The unit normal vector is represented in the S_m coordinate system as the following:

$${\mathit{n}}_m^{(1)}={\mathit{L}}_{m1}{\mathit{n}}_1{\mathit{r}}_m^{(2)}={\mathit{L}}_{mq}{\mathit{L}}_{q2}{\mathit{n}}_2$$

(21)

where M is the position transformation matrix, and L is the vector transformation matrix.

By using the established gear surface Equation (12) in the rigidly fixed coordinate system S_m of the frame, an engagement contact analysis of the gear surface Equation (12) is performed. It is required that they coincide in a certain position in terms of normal direction and position vector, as shown in Figure 5. The contact Equations (22) and (23) of the gear pair can be expressed as the following:

$${\mathit{r}}_m^{(1)}(u_1,{\theta }_1,{\phi }_1)={\mathit{r}}_m^{(2)}(u_2,{\theta }_2,{\phi }_2)$$

(22)

$${\mathit{n}}_m^{(1)}(u_1,{\theta }_1,{\phi }_1)={\mathit{n}}_m^{(2)}(u_2,{\theta }_2,{\phi }_2)$$

(23)

Combining the tooth surface Equation (12) for spiral bevel gears, the solution is obtained using Equations (21) and (22). Taking the rotation angle φ₁ of the pinion 1 as the independent variable, the meshing points on the tooth surface can be determined. Substituting the rotation angle of gear 2 into Equation (5) yields the transmission error for spiral bevel gears [34].

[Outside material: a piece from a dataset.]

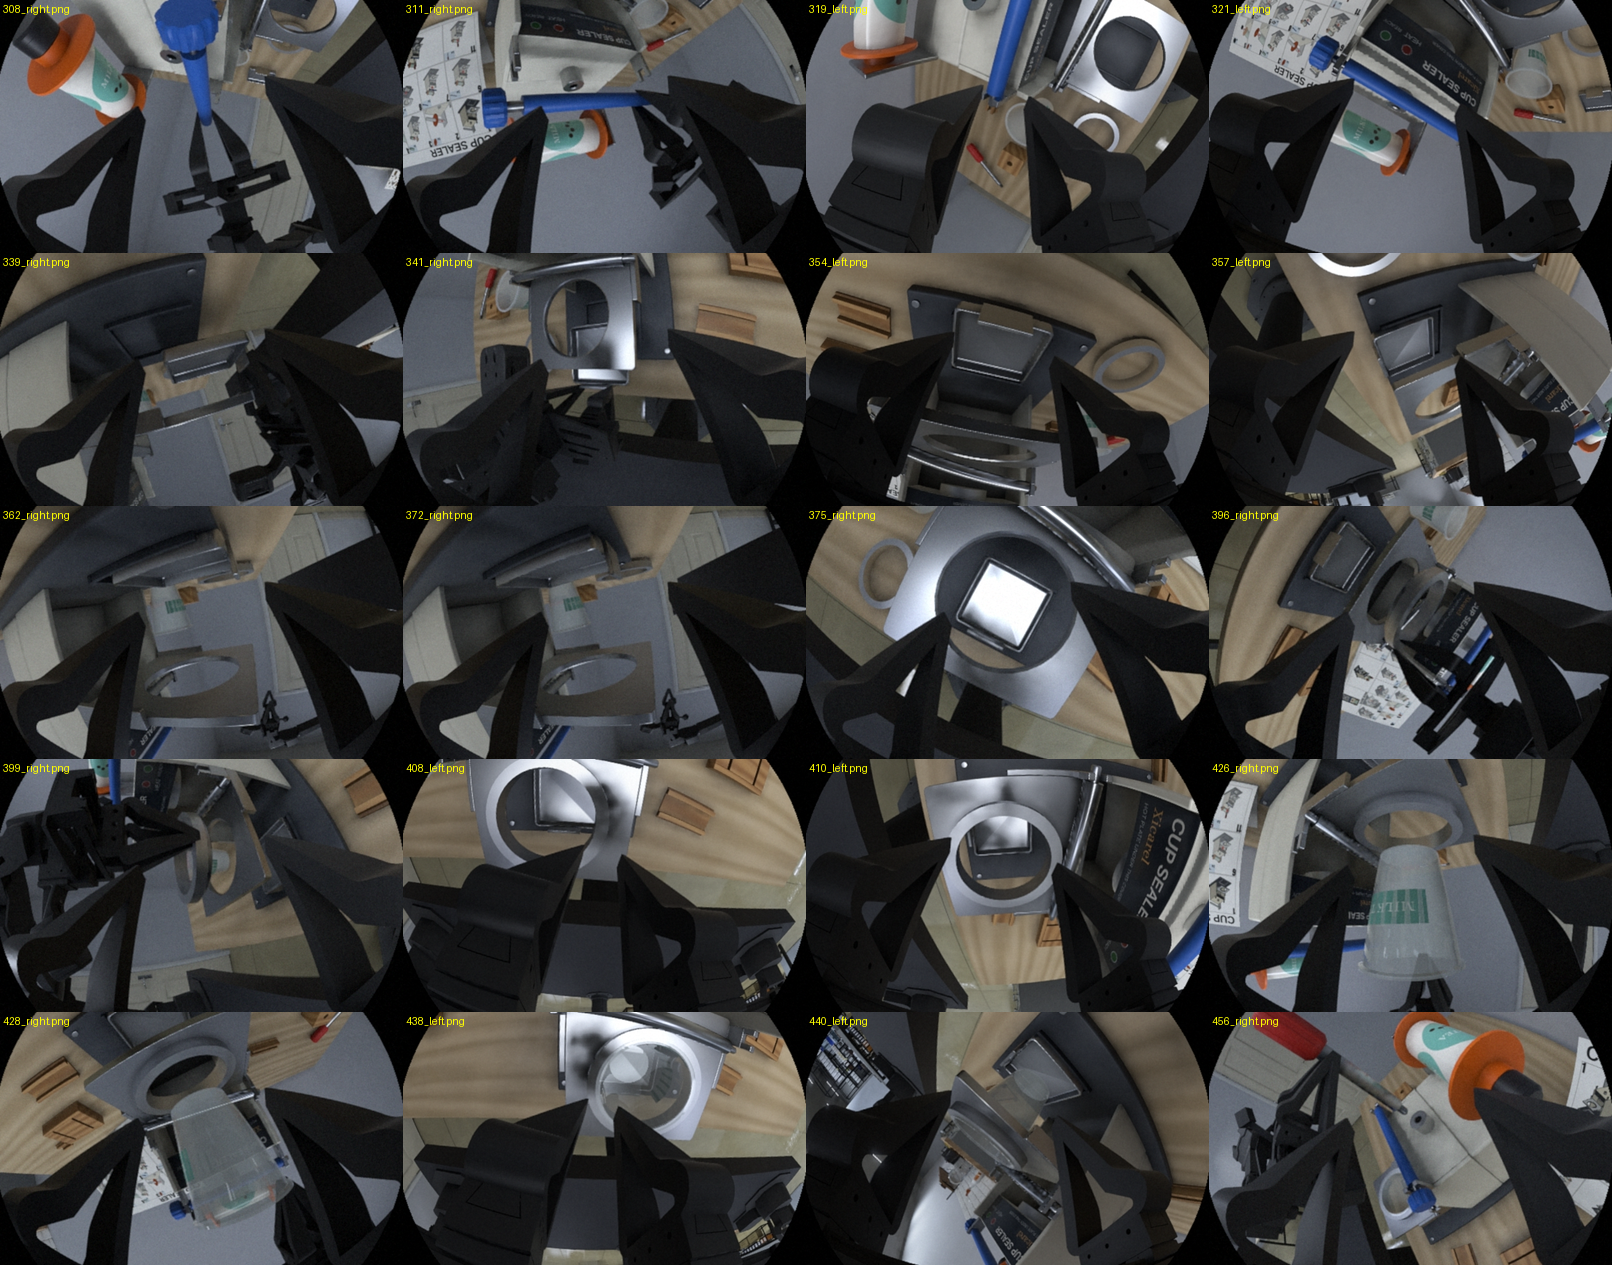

The spiral bevel gear transmission system can be equivalent to an eight-degrees-of-freedom dynamic model, where the system’s degrees of freedom are represented as a column vector:

$$Q=\left\{X_1,Y_1,Z_1,{\theta }_{1x},X_2,Y_2,Z_2,{\theta }_{2y}\right\}$$

(24)

where X_i, Y_i, and Z_i (i = 1, 2) represent the pinion and gear’s movements along the x-axis, y-axis, and transverse z-axis, respectively. θ_1x and θ_2y represent the torsional vibrations of the pinion around the x-axis and the passive gear around the y-axis. The relative displacement along the normal direction of the meshing points on the tooth surfaces due to vibration and errors is given by the following equation:

$$\lambda n=(x_1-x_2)a_1-(y_1-y_2)a_2-[(z_1+r_1{\theta }_{1y})-(z_2+r_2{\theta }_{1x})]a_3-e_n(t)$$

(25)

The parameters a₁, a₂, and a₃ are related to the pressure angle and spiral angle. e_n(t) represents the normal static error of the gear pair; r₁ and r₂ are the meshing point radius.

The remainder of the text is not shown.